Влетела в избушку и едва не споткнулась о распростёртое на полу бездыханное тело Ивана. Ни вскрика, ни звука сквозь сжатые зубы не вырвалось. На колени перед Иваном пала. Свет лунный ярко в дверь распахнутую полился, – огня не надо, беду чтоб разглядеть. Доселе мгла воровской безлунной ночи над Лебяжьим висела, а тут раздвинулись вдруг облака, ровно окошко в небе растворилось.

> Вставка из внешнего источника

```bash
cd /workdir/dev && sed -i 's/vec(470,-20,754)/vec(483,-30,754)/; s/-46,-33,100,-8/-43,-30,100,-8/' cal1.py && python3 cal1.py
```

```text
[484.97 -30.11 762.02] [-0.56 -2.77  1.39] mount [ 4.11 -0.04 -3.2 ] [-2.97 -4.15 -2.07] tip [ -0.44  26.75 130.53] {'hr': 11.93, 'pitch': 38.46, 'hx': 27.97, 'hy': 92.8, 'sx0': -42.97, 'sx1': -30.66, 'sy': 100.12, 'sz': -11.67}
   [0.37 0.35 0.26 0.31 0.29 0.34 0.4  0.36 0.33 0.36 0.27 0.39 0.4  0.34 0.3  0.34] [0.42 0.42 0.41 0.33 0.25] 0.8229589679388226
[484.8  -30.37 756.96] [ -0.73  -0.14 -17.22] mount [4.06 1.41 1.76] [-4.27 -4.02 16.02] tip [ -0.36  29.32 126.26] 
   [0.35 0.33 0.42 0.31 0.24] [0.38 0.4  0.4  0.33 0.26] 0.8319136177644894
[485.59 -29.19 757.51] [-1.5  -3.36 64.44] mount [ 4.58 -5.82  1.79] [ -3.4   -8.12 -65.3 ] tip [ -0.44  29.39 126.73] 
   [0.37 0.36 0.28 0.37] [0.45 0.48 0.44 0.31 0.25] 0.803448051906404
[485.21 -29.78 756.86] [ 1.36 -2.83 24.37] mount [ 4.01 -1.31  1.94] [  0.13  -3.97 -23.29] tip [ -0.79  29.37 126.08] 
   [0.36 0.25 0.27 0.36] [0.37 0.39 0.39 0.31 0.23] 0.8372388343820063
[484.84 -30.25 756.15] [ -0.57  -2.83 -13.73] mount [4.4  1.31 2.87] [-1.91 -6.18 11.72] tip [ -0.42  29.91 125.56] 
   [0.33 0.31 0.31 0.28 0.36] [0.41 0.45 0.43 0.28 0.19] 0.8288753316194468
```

Лицо Алены бледно, как голубоватый лунный свет, черты заострились вдруг, жёсткими сделались. Только в глазах огонь чёрный полыхает-разгорается. Простёрла руки над Иваном – дрожат руки от скрытого усилия. Кровь затворила. Потом, силушки все напрягши, схитрилась тело большое, безжизненное на постель втащить. И печь растопила, чугунок в водой на огонь поставила, метнула туда корешков да трав, которые нашлись под руками…
До рассвета хлопотала над Иваном. И хоть не давал он никакого явного знака, а всё ж знала Алёна, что смерть пока что от него отступилась. Правда, ушла недалече, стала в сторонке с усмешечкой кривой, мол, ладно, похлопочи, потешься – всё одно мой он, а спешить мне некуда, суета – это людское.
И день ждала смерть, и два, и три… Подступала всё ближе. Уж в самом изголовье встала, насмехаясь над изнемогающей в неравной борьбе Алёной. А у Алёны уж и силы на исходе – спала ли, ела ли чего, кто приходил, о чём говорил – ничего не помнила. Чуяла, уходит Иван, ускользает, и не знала, где средство взять, чтоб удержать его.
В третью ночь сидела у постели его, глазами сухими, страданием выжженными в лицо дорогое глядела. Знала, трое их здесь – Иван, она и Смерть-соперница. Жизнь отступилась от него, а дыхание Смерти слышнее уж, чем Иваново. Ни кровиночки в нём, будто не осталось для него красок кроме белой. Это Смерть на свой вкус прибирает… Неужто теперь другая невеста у жениха её, а она стала третья-лишняя?
Встала Алёна и тихо в ночь вышла, оставив их наедине друг с другом.